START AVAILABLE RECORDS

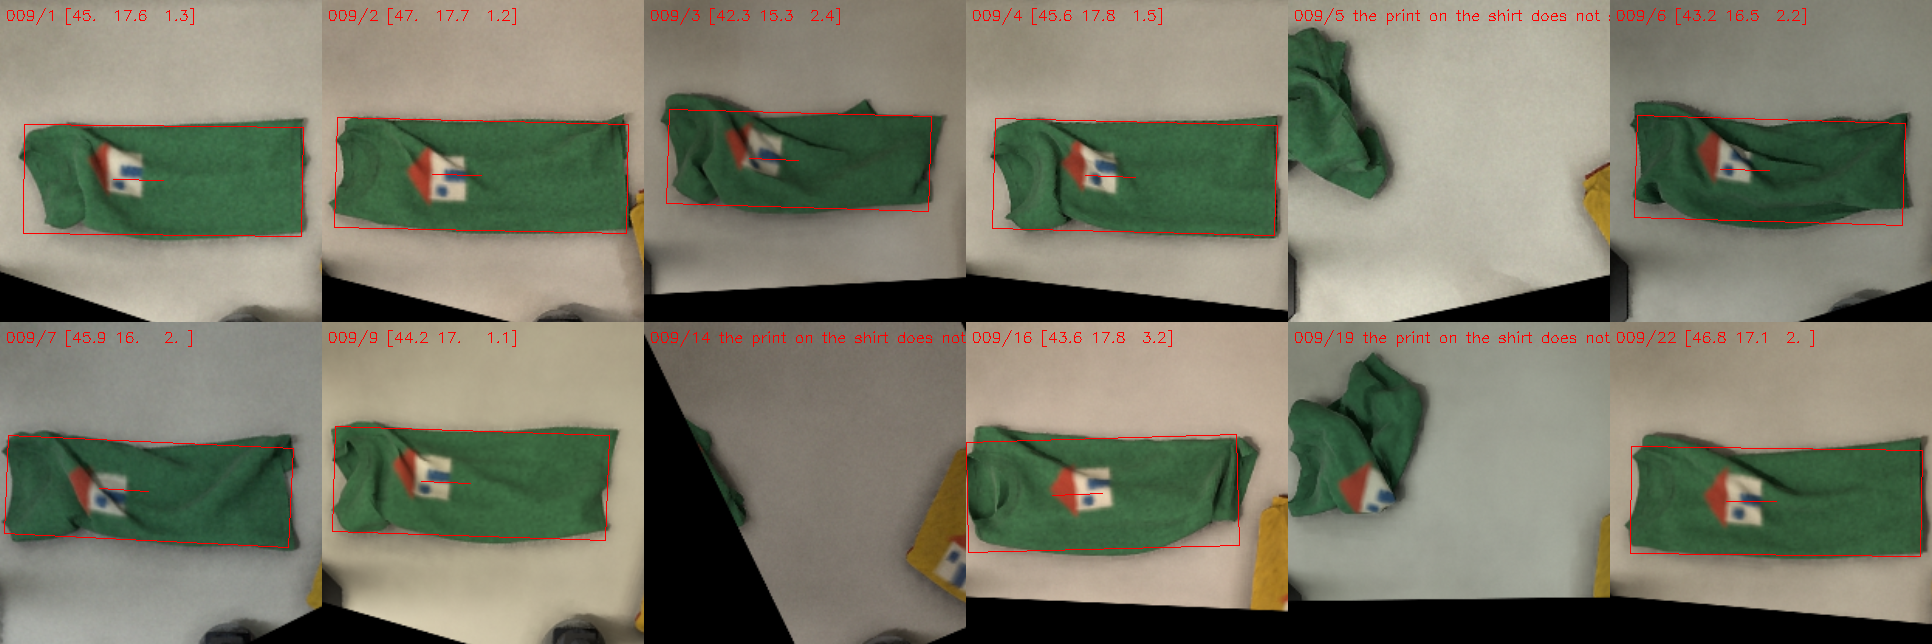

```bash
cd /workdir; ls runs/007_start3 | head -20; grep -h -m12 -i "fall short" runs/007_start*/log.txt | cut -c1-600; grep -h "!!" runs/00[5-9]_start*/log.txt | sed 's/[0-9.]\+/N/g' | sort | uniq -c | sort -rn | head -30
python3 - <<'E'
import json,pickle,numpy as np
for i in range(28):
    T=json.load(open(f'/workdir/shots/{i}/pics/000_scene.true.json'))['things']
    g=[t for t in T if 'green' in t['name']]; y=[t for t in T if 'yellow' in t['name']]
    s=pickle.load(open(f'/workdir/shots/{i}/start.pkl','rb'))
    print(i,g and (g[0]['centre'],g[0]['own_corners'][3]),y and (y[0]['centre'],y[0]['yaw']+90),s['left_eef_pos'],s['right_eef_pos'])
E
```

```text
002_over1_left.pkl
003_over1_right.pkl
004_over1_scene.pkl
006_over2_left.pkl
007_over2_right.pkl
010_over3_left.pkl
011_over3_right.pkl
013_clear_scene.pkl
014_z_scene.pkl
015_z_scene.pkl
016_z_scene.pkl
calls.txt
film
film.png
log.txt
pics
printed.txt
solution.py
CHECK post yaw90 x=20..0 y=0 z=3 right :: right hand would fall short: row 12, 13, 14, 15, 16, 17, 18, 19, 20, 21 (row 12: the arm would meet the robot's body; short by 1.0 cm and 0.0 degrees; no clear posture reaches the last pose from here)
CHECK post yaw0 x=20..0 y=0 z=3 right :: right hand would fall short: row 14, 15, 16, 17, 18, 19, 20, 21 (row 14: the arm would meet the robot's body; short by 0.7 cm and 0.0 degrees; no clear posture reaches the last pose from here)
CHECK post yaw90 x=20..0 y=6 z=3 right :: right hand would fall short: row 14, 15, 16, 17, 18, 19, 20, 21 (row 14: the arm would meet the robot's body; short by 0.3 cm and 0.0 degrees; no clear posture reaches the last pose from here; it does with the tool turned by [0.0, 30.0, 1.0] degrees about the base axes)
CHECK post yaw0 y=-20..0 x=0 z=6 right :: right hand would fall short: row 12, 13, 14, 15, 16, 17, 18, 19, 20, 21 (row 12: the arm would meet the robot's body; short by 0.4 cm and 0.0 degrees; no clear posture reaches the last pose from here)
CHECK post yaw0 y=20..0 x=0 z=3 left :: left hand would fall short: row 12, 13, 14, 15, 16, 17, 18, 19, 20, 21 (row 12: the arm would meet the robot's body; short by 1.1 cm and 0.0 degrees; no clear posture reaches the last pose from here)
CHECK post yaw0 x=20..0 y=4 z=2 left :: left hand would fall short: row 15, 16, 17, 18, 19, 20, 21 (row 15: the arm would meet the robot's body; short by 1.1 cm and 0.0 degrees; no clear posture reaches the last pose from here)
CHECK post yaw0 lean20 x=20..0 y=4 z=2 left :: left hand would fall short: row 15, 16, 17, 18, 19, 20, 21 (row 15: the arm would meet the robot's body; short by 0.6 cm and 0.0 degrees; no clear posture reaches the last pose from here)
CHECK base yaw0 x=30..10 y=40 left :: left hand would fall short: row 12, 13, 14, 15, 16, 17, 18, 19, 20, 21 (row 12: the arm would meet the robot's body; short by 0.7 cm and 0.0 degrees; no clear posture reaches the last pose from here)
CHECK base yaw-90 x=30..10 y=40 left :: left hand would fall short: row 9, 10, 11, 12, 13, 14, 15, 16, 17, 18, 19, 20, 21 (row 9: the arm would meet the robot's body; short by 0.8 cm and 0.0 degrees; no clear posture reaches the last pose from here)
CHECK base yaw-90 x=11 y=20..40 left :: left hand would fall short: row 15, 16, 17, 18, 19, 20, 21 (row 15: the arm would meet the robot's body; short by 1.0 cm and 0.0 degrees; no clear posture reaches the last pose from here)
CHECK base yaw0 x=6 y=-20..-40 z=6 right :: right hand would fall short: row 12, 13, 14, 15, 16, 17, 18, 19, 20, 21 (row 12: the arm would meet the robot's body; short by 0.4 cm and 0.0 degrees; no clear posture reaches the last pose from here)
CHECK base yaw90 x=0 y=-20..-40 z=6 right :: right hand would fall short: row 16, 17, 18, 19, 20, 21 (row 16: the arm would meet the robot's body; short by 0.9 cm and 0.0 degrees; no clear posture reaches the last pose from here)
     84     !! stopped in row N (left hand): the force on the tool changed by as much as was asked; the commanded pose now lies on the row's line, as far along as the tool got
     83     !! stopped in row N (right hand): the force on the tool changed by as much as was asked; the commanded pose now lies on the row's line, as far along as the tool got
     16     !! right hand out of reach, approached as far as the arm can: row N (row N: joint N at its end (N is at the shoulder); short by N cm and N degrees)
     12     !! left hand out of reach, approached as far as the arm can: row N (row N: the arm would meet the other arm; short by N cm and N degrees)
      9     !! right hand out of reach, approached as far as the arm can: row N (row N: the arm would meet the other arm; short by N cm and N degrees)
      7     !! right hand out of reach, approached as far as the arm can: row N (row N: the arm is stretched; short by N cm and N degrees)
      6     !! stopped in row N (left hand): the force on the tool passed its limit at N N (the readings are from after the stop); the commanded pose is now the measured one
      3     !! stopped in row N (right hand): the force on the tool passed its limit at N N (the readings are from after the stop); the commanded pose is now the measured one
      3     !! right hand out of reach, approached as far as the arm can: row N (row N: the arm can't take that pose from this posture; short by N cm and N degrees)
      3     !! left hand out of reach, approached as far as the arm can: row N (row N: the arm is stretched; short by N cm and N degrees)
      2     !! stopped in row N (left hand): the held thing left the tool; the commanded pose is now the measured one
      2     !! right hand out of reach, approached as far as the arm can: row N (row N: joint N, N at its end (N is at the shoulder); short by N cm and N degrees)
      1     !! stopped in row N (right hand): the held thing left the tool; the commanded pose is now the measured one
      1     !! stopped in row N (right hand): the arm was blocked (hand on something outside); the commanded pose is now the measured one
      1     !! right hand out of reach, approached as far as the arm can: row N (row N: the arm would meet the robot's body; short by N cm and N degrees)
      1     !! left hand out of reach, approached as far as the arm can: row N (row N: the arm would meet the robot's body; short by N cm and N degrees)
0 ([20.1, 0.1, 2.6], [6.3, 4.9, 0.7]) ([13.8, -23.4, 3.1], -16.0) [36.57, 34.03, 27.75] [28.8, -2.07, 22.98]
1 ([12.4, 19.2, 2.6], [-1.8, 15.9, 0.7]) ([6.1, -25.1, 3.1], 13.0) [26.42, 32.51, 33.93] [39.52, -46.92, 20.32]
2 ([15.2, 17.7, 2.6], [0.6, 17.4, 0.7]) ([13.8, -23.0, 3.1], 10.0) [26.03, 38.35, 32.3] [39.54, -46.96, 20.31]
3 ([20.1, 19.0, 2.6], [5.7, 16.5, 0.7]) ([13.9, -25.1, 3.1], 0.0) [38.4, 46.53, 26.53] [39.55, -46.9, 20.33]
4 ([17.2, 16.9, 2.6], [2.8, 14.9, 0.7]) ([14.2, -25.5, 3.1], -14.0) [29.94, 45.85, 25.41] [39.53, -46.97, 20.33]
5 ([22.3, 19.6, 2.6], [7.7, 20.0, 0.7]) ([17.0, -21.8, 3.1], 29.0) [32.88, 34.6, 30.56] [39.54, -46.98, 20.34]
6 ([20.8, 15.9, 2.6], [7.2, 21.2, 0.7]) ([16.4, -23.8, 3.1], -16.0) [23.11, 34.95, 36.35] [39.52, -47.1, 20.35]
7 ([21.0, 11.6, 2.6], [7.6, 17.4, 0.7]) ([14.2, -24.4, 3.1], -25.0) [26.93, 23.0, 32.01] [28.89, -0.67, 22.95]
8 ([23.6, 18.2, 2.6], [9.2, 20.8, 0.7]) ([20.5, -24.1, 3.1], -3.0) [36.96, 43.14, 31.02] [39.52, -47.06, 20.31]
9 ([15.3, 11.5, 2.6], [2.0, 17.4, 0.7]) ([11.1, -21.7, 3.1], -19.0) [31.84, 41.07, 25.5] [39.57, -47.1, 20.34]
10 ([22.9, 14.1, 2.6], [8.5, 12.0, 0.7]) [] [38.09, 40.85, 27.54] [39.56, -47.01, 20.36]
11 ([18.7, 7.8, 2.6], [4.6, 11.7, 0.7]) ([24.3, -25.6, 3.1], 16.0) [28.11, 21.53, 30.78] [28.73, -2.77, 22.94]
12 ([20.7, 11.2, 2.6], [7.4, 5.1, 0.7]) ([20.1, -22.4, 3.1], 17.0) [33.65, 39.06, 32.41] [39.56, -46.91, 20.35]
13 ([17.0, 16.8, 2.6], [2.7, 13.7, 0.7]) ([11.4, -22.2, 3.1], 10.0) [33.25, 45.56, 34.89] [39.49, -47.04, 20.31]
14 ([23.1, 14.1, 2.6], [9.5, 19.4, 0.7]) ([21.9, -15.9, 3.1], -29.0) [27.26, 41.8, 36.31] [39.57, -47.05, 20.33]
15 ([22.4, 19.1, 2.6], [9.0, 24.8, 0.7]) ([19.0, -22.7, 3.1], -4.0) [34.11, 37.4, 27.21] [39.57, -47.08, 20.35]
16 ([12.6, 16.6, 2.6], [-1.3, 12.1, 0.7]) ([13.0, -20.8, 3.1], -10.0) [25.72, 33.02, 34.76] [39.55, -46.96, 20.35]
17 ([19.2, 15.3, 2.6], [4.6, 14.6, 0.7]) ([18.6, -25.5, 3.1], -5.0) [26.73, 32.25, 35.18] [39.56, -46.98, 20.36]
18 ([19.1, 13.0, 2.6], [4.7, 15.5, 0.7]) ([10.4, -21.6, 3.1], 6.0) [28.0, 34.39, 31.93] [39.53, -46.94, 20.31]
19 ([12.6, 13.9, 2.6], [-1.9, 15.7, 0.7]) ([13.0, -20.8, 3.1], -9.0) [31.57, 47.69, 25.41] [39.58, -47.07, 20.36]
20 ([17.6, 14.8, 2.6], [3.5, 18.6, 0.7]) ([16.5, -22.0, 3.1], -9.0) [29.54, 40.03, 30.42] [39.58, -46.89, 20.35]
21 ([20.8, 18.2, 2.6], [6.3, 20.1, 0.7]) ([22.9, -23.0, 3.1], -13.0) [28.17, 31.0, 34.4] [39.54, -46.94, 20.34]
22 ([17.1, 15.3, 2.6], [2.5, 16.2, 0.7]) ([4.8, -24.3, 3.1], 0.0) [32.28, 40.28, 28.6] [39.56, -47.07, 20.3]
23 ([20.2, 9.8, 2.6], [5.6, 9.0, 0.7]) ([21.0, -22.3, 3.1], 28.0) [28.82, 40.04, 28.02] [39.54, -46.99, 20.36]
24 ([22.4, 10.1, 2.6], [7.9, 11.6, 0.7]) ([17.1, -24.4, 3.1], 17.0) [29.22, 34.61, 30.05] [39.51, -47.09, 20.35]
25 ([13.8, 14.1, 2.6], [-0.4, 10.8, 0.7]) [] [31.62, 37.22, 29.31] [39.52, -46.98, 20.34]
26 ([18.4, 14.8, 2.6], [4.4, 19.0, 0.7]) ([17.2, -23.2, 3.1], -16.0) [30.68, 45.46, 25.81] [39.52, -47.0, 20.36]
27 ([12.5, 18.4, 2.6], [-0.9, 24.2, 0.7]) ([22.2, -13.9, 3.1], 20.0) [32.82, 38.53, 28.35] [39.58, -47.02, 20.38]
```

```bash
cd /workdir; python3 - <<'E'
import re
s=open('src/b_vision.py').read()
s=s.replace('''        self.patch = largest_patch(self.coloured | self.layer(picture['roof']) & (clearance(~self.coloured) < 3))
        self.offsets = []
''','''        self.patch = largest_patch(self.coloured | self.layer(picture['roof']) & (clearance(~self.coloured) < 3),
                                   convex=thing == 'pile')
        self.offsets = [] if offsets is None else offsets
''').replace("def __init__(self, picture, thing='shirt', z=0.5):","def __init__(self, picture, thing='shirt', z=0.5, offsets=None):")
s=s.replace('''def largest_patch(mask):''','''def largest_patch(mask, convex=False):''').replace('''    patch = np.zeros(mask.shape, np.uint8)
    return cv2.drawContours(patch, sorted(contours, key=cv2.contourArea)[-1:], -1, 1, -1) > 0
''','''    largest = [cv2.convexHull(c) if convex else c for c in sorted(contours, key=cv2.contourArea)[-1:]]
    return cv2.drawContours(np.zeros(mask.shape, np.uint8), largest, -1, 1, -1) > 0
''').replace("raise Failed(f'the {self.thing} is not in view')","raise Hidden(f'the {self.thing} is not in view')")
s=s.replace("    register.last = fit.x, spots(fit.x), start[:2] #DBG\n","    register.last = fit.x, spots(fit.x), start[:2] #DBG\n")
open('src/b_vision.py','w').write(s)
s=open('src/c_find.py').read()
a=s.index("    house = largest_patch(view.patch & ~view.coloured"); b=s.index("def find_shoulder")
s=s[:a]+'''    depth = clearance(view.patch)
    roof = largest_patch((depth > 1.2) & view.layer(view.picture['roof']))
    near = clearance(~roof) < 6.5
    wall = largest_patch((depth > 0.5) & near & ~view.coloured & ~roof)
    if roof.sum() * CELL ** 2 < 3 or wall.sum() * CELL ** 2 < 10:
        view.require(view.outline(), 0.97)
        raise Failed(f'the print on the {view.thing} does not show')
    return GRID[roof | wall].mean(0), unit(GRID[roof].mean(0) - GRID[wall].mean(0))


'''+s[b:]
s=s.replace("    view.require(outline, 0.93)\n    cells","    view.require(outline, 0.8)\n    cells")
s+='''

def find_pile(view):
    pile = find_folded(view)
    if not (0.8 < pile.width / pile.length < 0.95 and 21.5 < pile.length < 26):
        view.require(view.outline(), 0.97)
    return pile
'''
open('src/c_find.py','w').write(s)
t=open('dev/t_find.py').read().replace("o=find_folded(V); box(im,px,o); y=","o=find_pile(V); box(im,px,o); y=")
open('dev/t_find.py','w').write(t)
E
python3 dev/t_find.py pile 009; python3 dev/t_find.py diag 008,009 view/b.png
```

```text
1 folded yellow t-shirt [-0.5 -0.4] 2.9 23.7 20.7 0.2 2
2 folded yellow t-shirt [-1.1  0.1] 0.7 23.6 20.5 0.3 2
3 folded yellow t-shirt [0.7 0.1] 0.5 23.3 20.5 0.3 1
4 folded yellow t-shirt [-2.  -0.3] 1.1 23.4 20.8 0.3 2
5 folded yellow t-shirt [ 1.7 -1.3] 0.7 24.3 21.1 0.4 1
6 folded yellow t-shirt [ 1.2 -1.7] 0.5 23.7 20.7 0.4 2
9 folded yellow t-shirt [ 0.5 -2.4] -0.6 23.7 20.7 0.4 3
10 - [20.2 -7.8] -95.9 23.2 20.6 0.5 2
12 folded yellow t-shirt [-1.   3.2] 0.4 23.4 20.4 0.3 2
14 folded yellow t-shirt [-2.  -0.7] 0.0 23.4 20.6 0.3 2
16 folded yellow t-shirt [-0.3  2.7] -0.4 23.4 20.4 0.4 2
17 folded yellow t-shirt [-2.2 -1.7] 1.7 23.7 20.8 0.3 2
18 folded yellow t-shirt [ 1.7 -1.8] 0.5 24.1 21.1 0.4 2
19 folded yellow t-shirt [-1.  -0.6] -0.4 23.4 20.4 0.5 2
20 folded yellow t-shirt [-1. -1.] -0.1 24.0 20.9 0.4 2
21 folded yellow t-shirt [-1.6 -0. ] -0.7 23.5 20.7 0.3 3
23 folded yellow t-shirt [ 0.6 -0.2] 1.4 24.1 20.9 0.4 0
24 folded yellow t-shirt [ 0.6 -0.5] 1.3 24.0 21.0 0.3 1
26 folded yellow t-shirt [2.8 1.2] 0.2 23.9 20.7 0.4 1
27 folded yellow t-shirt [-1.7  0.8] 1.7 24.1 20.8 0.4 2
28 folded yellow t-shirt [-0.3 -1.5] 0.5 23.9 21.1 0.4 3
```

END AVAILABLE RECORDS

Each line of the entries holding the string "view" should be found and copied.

''').replace("raise Failed(f'the {self.thing} is not in view')","raise Hidden(f'the {self.thing} is not in view')")
a=s.index("    house = largest_patch(view.patch & ~view.coloured"); b=s.index("def find_shoulder")
s=s[:a]+'''    depth = clearance(view.patch)
    roof = largest_patch((depth > 1.2) & view.layer(view.picture['roof']))
    wall = largest_patch((depth > 0.5) & near & ~view.coloured & ~roof)
        view.require(view.outline(), 0.97)
        raise Failed(f'the print on the {view.thing} does not show')
s=s.replace("    view.require(outline, 0.93)\n    cells","    view.require(outline, 0.8)\n    cells")
def find_pile(view):
    pile = find_folded(view)
        view.require(view.outline(), 0.97)
python3 dev/t_find.py pile 009; python3 dev/t_find.py diag 008,009 view/b.png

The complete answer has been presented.